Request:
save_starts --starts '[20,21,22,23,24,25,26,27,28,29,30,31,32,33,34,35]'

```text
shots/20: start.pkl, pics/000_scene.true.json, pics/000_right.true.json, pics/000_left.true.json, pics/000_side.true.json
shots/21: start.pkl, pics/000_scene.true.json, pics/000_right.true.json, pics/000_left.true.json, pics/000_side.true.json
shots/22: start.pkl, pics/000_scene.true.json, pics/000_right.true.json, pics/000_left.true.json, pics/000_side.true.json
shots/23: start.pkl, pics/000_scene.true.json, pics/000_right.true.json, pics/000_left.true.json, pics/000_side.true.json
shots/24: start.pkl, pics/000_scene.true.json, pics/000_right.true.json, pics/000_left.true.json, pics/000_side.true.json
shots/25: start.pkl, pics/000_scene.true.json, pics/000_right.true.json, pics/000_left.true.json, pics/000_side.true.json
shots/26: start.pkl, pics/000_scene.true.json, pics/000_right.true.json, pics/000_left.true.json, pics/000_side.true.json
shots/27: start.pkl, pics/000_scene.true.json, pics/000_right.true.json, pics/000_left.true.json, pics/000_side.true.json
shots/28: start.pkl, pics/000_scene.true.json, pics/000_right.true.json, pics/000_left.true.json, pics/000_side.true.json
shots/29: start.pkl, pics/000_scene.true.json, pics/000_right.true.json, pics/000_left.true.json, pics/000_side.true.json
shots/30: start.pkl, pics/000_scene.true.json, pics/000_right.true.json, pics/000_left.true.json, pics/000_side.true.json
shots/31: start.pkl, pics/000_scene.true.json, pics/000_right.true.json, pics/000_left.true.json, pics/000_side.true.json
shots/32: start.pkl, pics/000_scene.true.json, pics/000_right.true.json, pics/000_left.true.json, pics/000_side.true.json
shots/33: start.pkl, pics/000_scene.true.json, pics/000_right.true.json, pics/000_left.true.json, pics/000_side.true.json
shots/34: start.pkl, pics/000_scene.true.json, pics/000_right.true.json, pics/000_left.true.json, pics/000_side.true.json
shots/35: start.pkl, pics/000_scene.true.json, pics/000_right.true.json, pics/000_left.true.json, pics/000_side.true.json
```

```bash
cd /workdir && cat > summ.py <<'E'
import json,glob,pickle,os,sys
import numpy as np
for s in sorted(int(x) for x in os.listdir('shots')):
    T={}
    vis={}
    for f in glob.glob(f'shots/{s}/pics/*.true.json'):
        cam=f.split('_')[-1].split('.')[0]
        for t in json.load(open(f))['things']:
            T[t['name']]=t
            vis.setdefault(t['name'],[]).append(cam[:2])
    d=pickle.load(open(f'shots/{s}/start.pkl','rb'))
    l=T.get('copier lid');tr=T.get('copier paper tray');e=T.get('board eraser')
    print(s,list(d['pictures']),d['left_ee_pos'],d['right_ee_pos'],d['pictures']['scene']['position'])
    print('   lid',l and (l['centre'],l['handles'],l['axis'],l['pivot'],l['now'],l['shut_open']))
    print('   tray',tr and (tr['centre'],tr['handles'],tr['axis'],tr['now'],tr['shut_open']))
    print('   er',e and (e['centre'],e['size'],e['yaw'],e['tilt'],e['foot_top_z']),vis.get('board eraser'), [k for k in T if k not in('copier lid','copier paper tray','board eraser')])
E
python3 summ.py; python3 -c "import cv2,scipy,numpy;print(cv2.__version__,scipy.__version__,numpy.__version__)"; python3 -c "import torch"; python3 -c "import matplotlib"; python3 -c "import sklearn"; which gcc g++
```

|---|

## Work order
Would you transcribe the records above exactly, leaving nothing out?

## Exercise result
Request:
save_starts --starts '[20,21,22,23,24,25,26,27,28,29,30,31,32,33,34,35]'

```text
shots/20: start.pkl, pics/000_scene.true.json, pics/000_right.true.json, pics/000_left.true.json, pics/000_side.true.json
shots/21: start.pkl, pics/000_scene.true.json, pics/000_right.true.json, pics/000_left.true.json, pics/000_side.true.json
shots/22: start.pkl, pics/000_scene.true.json, pics/000_right.true.json, pics/000_left.true.json, pics/000_side.true.json
shots/23: start.pkl, pics/000_scene.true.json, pics/000_right.true.json, pics/000_left.true.json, pics/000_side.true.json
shots/24: start.pkl, pics/000_scene.true.json, pics/000_right.true.json, pics/000_left.true.json, pics/000_side.true.json
shots/25: start.pkl, pics/000_scene.true.json, pics/000_right.true.json, pics/000_left.true.json, pics/000_side.true.json
shots/26: start.pkl, pics/000_scene.true.json, pics/000_right.true.json, pics/000_left.true.json, pics/000_side.true.json
shots/27: start.pkl, pics/000_scene.true.json, pics/000_right.true.json, pics/000_left.true.json, pics/000_side.true.json
shots/28: start.pkl, pics/000_scene.true.json, pics/000_right.true.json, pics/000_left.true.json, pics/000_side.true.json
shots/29: start.pkl, pics/000_scene.true.json, pics/000_right.true.json, pics/000_left.true.json, pics/000_side.true.json
shots/30: start.pkl, pics/000_scene.true.json, pics/000_right.true.json, pics/000_left.true.json, pics/000_side.true.json
shots/31: start.pkl, pics/000_scene.true.json, pics/000_right.true.json, pics/000_left.true.json, pics/000_side.true.json
shots/32: start.pkl, pics/000_scene.true.json, pics/000_right.true.json, pics/000_left.true.json, pics/000_side.true.json
shots/33: start.pkl, pics/000_scene.true.json, pics/000_right.true.json, pics/000_left.true.json, pics/000_side.true.json
shots/34: start.pkl, pics/000_scene.true.json, pics/000_right.true.json, pics/000_left.true.json, pics/000_side.true.json
shots/35: start.pkl, pics/000_scene.true.json, pics/000_right.true.json, pics/000_left.true.json, pics/000_side.true.json
```

```bash
cd /workdir && cat > summ.py <<'E'
import json,glob,pickle,os,sys
import numpy as np
for s in sorted(int(x) for x in os.listdir('shots')):
    T={}
    vis={}
    for f in glob.glob(f'shots/{s}/pics/*.true.json'):
        cam=f.split('_')[-1].split('.')[0]
        for t in json.load(open(f))['things']:
            T[t['name']]=t
            vis.setdefault(t['name'],[]).append(cam[:2])
    d=pickle.load(open(f'shots/{s}/start.pkl','rb'))
    l=T.get('copier lid');tr=T.get('copier paper tray');e=T.get('board eraser')
    print(s,list(d['pictures']),d['left_ee_pos'],d['right_ee_pos'],d['pictures']['scene']['position'])
    print('   lid',l and (l['centre'],l['handles'],l['axis'],l['pivot'],l['now'],l['shut_open']))
    print('   tray',tr and (tr['centre'],tr['handles'],tr['axis'],tr['now'],tr['shut_open']))
    print('   er',e and (e['centre'],e['size'],e['yaw'],e['tilt'],e['foot_top_z']),vis.get('board eraser'), [k for k in T if k not in('copier lid','copier paper tray','board eraser')])
E
python3 summ.py; python3 -c "import cv2,scipy,numpy;print(cv2.__version__,scipy.__version__,numpy.__version__)"; python3 -c "import torch"; python3 -c "import matplotlib"; python3 -c "import sklearn"; which gcc g++
```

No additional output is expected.